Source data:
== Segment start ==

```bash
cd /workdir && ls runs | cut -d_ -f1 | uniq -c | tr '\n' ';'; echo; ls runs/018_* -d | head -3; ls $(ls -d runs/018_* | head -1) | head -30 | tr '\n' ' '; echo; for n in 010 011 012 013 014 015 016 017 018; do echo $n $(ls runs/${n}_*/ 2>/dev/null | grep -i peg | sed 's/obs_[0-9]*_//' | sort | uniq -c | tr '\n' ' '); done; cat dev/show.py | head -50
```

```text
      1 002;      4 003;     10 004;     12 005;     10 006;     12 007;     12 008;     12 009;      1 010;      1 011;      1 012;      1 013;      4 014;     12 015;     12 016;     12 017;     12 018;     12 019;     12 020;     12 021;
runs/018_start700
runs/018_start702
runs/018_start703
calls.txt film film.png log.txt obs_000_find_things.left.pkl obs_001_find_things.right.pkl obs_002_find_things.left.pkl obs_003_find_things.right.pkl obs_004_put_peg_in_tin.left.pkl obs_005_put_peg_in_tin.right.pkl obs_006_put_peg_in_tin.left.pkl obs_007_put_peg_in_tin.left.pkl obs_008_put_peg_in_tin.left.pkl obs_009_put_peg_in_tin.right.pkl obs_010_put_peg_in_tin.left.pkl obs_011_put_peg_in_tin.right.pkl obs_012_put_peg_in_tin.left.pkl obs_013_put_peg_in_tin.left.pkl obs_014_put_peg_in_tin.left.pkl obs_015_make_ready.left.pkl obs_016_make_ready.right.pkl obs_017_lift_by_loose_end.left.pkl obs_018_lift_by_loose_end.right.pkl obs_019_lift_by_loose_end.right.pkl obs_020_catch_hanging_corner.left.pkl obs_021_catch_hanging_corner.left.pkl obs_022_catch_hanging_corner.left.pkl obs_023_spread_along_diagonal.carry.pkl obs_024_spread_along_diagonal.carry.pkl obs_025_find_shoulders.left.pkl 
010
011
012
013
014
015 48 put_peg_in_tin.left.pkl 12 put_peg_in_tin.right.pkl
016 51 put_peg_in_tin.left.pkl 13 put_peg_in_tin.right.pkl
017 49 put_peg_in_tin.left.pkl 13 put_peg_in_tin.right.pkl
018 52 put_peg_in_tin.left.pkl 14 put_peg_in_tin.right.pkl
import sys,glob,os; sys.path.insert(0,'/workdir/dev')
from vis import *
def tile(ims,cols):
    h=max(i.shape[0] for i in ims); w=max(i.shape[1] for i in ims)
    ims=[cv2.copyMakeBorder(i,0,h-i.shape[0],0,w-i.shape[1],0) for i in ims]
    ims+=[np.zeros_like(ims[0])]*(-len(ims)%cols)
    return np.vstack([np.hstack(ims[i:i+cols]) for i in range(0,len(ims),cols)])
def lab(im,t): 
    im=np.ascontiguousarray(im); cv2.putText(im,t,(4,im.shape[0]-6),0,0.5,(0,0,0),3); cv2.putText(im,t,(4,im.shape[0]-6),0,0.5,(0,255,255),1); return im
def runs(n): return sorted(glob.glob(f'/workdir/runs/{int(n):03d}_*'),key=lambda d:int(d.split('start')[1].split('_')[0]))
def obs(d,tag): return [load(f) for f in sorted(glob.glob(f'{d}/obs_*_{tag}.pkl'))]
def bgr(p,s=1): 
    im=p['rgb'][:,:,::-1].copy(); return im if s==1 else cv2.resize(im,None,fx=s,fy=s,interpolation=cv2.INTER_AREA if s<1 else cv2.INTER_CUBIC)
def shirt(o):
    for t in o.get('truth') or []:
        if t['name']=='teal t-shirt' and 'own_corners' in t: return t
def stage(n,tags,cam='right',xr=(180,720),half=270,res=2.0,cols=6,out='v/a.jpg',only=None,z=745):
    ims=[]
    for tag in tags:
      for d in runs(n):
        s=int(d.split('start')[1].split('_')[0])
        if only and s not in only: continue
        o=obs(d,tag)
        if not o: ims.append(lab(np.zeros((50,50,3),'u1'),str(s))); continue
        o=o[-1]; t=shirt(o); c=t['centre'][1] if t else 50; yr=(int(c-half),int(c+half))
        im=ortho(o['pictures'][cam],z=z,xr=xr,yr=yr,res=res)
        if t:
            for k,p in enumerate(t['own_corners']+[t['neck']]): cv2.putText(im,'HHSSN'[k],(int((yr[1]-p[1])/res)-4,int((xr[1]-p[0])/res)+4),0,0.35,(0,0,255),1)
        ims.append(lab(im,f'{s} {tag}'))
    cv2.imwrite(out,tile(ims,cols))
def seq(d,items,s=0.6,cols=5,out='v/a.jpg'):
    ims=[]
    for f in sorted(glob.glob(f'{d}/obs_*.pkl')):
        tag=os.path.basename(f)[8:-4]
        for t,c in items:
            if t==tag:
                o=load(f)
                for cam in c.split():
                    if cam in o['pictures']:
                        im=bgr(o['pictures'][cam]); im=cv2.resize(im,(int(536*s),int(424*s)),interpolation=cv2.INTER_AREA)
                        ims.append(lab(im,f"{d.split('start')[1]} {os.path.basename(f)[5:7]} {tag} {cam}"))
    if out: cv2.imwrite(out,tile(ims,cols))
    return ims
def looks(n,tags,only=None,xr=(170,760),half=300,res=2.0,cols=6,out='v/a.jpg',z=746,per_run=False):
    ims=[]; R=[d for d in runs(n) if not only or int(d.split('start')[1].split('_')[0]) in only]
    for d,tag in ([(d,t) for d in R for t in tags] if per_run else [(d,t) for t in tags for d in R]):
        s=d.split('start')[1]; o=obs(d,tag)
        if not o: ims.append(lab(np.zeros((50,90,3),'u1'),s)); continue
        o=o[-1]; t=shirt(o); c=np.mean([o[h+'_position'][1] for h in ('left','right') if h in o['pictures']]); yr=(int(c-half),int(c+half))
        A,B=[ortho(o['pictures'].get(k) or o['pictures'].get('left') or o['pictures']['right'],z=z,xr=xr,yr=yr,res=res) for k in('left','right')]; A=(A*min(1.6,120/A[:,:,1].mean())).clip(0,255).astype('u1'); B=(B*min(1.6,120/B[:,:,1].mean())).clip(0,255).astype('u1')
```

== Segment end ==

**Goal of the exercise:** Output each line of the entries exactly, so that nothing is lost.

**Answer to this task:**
```bash
cd /workdir && ls runs | cut -d_ -f1 | uniq -c | tr '\n' ';'; echo; ls runs/018_* -d | head -3; ls $(ls -d runs/018_* | head -1) | head -30 | tr '\n' ' '; echo; for n in 010 011 012 013 014 015 016 017 018; do echo $n $(ls runs/${n}_*/ 2>/dev/null | grep -i peg | sed 's/obs_[0-9]*_//' | sort | uniq -c | tr '\n' ' '); done; cat dev/show.py | head -50
```

```text
      1 002;      4 003;     10 004;     12 005;     10 006;     12 007;     12 008;     12 009;      1 010;      1 011;      1 012;      1 013;      4 014;     12 015;     12 016;     12 017;     12 018;     12 019;     12 020;     12 021;
runs/018_start700
runs/018_start702
runs/018_start703
calls.txt film film.png log.txt obs_000_find_things.left.pkl obs_001_find_things.right.pkl obs_002_find_things.left.pkl obs_003_find_things.right.pkl obs_004_put_peg_in_tin.left.pkl obs_005_put_peg_in_tin.right.pkl obs_006_put_peg_in_tin.left.pkl obs_007_put_peg_in_tin.left.pkl obs_008_put_peg_in_tin.left.pkl obs_009_put_peg_in_tin.right.pkl obs_010_put_peg_in_tin.left.pkl obs_011_put_peg_in_tin.right.pkl obs_012_put_peg_in_tin.left.pkl obs_013_put_peg_in_tin.left.pkl obs_014_put_peg_in_tin.left.pkl obs_015_make_ready.left.pkl obs_016_make_ready.right.pkl obs_017_lift_by_loose_end.left.pkl obs_018_lift_by_loose_end.right.pkl obs_019_lift_by_loose_end.right.pkl obs_020_catch_hanging_corner.left.pkl obs_021_catch_hanging_corner.left.pkl obs_022_catch_hanging_corner.left.pkl obs_023_spread_along_diagonal.carry.pkl obs_024_spread_along_diagonal.carry.pkl obs_025_find_shoulders.left.pkl 
010
011
012
013
014
015 48 put_peg_in_tin.left.pkl 12 put_peg_in_tin.right.pkl
016 51 put_peg_in_tin.left.pkl 13 put_peg_in_tin.right.pkl
017 49 put_peg_in_tin.left.pkl 13 put_peg_in_tin.right.pkl
018 52 put_peg_in_tin.left.pkl 14 put_peg_in_tin.right.pkl
import sys,glob,os; sys.path.insert(0,'/workdir/dev')
from vis import *
def tile(ims,cols):
    h=max(i.shape[0] for i in ims); w=max(i.shape[1] for i in ims)
    ims=[cv2.copyMakeBorder(i,0,h-i.shape[0],0,w-i.shape[1],0) for i in ims]
    ims+=[np.zeros_like(ims[0])]*(-len(ims)%cols)
    return np.vstack([np.hstack(ims[i:i+cols]) for i in range(0,len(ims),cols)])
def lab(im,t): 
    im=np.ascontiguousarray(im); cv2.putText(im,t,(4,im.shape[0]-6),0,0.5,(0,0,0),3); cv2.putText(im,t,(4,im.shape[0]-6),0,0.5,(0,255,255),1); return im
def runs(n): return sorted(glob.glob(f'/workdir/runs/{int(n):03d}_*'),key=lambda d:int(d.split('start')[1].split('_')[0]))
def obs(d,tag): return [load(f) for f in sorted(glob.glob(f'{d}/obs_*_{tag}.pkl'))]
def bgr(p,s=1): 
    im=p['rgb'][:,:,::-1].copy(); return im if s==1 else cv2.resize(im,None,fx=s,fy=s,interpolation=cv2.INTER_AREA if s<1 else cv2.INTER_CUBIC)
def shirt(o):
    for t in o.get('truth') or []:
        if t['name']=='teal t-shirt' and 'own_corners' in t: return t
def stage(n,tags,cam='right',xr=(180,720),half=270,res=2.0,cols=6,out='v/a.jpg',only=None,z=745):
    ims=[]
    for tag in tags:
      for d in runs(n):
        s=int(d.split('start')[1].split('_')[0])
        if only and s not in only: continue
        o=obs(d,tag)
        if not o: ims.append(lab(np.zeros((50,50,3),'u1'),str(s))); continue
        o=o[-1]; t=shirt(o); c=t['centre'][1] if t else 50; yr=(int(c-half),int(c+half))
        im=ortho(o['pictures'][cam],z=z,xr=xr,yr=yr,res=res)
        if t:
            for k,p in enumerate(t['own_corners']+[t['neck']]): cv2.putText(im,'HHSSN'[k],(int((yr[1]-p[1])/res)-4,int((xr[1]-p[0])/res)+4),0,0.35,(0,0,255),1)
        ims.append(lab(im,f'{s} {tag}'))
    cv2.imwrite(out,tile(ims,cols))
def seq(d,items,s=0.6,cols=5,out='v/a.jpg'):
    ims=[]
    for f in sorted(glob.glob(f'{d}/obs_*.pkl')):
        tag=os.path.basename(f)[8:-4]
        for t,c in items:
            if t==tag:
                o=load(f)
                for cam in c.split():
                    if cam in o['pictures']:
                        im=bgr(o['pictures'][cam]); im=cv2.resize(im,(int(536*s),int(424*s)),interpolation=cv2.INTER_AREA)
                        ims.append(lab(im,f"{d.split('start')[1]} {os.path.basename(f)[5:7]} {tag} {cam}"))
    if out: cv2.imwrite(out,tile(ims,cols))
    return ims
def looks(n,tags,only=None,xr=(170,760),half=300,res=2.0,cols=6,out='v/a.jpg',z=746,per_run=False):
    ims=[]; R=[d for d in runs(n) if not only or int(d.split('start')[1].split('_')[0]) in only]
    for d,tag in ([(d,t) for d in R for t in tags] if per_run else [(d,t) for t in tags for d in R]):
        s=d.split('start')[1]; o=obs(d,tag)
        if not o: ims.append(lab(np.zeros((50,90,3),'u1'),s)); continue
        o=o[-1]; t=shirt(o); c=np.mean([o[h+'_position'][1] for h in ('left','right') if h in o['pictures']]); yr=(int(c-half),int(c+half))
        A,B=[ortho(o['pictures'].get(k) or o['pictures'].get('left') or o['pictures']['right'],z=z,xr=xr,yr=yr,res=res) for k in('left','right')]; A=(A*min(1.6,120/A[:,:,1].mean())).clip(0,255).astype('u1'); B=(B*min(1.6,120/B[:,:,1].mean())).clip(0,255).astype('u1')
```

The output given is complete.